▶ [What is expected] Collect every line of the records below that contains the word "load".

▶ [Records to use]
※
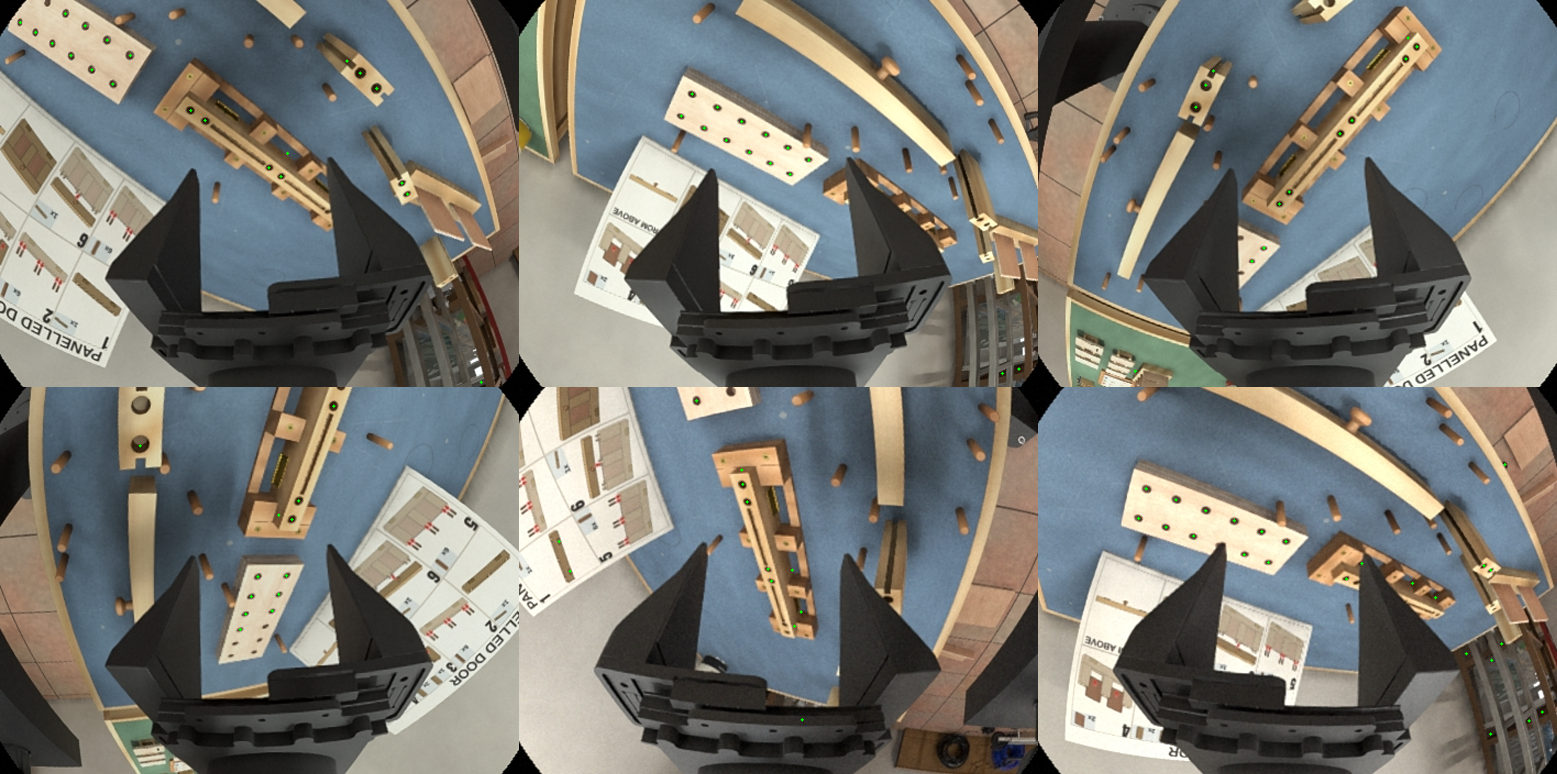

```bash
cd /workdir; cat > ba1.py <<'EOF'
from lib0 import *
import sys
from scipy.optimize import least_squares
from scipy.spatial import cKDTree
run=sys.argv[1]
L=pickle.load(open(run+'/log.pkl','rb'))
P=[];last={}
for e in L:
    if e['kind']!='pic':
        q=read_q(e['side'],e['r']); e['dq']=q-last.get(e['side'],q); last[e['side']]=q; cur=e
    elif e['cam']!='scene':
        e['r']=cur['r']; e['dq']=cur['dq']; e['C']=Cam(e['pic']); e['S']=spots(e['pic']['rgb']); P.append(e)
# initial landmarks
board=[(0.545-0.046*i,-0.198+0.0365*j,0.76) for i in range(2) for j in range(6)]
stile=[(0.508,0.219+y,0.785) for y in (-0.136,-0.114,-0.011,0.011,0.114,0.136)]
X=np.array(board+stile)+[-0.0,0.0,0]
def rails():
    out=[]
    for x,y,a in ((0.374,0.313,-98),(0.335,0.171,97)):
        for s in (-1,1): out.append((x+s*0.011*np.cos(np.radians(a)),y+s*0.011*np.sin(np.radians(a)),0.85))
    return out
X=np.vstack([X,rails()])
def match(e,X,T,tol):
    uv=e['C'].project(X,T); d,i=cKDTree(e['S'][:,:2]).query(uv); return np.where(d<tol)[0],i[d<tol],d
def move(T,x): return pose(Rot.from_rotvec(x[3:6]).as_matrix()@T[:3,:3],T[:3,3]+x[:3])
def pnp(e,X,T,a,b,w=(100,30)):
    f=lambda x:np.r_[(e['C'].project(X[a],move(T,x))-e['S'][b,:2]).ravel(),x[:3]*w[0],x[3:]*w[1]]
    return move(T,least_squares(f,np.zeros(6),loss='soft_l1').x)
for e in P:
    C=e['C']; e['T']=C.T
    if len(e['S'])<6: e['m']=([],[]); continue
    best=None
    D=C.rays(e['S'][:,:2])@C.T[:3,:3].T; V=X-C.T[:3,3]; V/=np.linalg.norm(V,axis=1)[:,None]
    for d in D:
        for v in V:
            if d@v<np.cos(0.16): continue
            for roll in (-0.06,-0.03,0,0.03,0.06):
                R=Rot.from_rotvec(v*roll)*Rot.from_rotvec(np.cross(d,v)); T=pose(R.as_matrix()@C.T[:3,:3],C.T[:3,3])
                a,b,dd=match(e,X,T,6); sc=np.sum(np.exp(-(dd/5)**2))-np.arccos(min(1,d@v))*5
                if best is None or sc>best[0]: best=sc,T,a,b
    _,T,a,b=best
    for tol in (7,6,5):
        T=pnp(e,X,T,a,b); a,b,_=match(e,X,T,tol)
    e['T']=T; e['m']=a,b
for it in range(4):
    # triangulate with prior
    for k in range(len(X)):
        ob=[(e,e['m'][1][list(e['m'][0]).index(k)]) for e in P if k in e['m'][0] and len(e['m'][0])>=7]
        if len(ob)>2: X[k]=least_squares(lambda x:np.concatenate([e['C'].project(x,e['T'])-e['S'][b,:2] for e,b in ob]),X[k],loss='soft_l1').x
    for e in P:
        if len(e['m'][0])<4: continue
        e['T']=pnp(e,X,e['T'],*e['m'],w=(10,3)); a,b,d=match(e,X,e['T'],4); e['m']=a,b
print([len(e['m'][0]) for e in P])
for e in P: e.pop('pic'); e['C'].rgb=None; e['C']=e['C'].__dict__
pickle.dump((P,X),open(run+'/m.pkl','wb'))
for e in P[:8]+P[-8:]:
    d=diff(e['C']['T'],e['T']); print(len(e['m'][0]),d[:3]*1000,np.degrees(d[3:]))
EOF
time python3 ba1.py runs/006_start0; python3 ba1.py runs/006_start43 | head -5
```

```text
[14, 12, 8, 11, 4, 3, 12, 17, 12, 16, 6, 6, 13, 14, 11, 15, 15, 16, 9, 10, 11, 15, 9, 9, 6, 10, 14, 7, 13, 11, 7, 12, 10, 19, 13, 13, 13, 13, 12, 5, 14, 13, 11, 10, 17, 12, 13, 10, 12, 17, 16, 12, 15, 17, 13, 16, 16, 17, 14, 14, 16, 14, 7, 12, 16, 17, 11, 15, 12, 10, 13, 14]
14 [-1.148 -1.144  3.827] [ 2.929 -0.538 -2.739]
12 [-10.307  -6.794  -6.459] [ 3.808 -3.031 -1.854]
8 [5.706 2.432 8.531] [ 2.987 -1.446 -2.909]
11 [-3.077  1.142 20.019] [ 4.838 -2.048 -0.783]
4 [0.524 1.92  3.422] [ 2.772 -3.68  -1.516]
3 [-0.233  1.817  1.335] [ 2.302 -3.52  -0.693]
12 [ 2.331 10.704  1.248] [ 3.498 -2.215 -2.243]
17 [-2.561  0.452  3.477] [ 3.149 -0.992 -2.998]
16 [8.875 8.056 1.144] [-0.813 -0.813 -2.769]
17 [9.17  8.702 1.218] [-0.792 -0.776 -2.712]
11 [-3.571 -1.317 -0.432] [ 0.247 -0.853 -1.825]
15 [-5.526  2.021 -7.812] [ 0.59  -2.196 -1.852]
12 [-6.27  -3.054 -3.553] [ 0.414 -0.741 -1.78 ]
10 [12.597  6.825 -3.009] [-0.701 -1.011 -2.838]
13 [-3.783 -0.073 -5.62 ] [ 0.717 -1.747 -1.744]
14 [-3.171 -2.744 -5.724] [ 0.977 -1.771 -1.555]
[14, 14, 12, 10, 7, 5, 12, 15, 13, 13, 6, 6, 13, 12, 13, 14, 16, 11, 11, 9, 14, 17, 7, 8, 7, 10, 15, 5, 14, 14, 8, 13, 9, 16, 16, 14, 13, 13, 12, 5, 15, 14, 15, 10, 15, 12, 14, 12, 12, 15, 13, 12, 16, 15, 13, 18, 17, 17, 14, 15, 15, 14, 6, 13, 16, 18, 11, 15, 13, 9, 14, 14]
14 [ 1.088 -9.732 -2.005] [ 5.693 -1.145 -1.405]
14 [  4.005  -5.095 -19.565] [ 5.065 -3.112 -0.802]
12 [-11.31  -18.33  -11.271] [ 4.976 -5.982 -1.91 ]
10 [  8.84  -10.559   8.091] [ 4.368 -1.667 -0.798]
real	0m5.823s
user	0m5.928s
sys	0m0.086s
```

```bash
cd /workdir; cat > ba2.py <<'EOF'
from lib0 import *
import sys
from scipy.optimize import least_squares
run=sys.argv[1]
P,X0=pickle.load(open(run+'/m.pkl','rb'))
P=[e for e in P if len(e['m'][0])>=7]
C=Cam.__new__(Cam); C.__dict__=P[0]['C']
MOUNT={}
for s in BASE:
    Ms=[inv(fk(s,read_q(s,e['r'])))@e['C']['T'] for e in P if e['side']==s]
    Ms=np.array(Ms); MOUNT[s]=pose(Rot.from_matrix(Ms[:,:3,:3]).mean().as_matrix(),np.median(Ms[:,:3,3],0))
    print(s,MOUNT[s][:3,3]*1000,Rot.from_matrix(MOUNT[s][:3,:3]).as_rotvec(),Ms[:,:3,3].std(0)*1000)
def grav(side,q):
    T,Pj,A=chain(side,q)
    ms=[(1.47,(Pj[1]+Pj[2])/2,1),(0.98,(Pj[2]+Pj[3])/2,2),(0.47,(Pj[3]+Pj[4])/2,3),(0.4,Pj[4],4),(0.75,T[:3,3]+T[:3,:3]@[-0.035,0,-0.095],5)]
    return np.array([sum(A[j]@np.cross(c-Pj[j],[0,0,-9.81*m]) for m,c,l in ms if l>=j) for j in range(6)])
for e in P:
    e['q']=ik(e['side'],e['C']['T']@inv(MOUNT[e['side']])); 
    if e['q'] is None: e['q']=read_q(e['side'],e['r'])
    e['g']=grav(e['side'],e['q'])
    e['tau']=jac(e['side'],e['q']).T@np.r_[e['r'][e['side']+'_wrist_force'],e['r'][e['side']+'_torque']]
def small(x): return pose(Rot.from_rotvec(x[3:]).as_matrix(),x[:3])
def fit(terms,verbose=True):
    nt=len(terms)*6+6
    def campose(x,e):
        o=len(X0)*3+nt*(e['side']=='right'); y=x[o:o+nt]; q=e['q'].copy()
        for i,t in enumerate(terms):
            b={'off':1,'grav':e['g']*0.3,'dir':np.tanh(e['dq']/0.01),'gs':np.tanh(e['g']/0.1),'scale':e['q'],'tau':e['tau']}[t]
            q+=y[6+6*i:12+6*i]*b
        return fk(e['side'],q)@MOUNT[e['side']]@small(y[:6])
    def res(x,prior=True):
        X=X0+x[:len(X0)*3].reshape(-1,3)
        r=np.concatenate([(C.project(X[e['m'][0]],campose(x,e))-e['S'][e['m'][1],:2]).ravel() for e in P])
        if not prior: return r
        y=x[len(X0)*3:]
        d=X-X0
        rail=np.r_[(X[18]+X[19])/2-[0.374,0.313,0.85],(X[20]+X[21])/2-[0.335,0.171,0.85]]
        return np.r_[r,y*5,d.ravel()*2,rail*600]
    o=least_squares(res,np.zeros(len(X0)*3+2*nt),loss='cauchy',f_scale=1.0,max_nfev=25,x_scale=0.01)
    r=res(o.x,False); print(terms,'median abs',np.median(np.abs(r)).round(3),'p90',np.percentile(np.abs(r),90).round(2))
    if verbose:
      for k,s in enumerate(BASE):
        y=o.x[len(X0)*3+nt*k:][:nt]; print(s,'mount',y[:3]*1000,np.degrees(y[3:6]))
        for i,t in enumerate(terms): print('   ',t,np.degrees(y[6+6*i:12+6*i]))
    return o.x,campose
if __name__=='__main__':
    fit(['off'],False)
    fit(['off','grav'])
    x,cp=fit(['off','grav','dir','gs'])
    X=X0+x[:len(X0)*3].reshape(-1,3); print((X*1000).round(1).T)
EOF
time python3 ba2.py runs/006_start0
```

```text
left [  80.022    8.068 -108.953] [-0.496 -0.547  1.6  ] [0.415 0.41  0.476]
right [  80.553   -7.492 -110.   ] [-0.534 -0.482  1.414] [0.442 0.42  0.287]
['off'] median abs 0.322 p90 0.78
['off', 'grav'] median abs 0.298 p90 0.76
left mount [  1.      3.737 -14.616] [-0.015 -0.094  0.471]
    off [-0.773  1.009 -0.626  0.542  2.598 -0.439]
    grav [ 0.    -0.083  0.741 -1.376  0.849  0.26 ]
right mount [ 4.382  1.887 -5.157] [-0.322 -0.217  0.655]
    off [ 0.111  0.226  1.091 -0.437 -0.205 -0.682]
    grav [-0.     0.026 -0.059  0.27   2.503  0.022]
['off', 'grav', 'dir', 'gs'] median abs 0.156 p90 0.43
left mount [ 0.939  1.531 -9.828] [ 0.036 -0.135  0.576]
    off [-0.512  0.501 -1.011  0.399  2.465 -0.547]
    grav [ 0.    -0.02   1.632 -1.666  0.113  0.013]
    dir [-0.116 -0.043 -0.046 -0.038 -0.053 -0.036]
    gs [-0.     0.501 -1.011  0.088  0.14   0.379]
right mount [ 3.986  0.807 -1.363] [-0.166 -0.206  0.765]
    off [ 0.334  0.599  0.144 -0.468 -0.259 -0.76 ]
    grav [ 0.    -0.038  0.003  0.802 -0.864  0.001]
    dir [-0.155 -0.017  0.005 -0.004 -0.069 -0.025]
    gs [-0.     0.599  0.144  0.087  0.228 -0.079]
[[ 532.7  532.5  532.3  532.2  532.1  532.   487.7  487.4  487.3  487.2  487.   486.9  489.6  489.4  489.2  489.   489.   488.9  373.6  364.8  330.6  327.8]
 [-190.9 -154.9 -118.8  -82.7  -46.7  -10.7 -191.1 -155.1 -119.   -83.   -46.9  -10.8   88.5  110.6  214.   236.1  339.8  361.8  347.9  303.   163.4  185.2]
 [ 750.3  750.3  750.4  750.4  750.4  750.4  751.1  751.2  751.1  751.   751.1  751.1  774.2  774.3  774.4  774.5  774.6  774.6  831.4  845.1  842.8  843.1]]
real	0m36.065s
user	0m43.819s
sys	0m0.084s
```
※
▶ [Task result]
L=pickle.load(open(run+'/log.pkl','rb'))
P,X0=pickle.load(open(run+'/m.pkl','rb'))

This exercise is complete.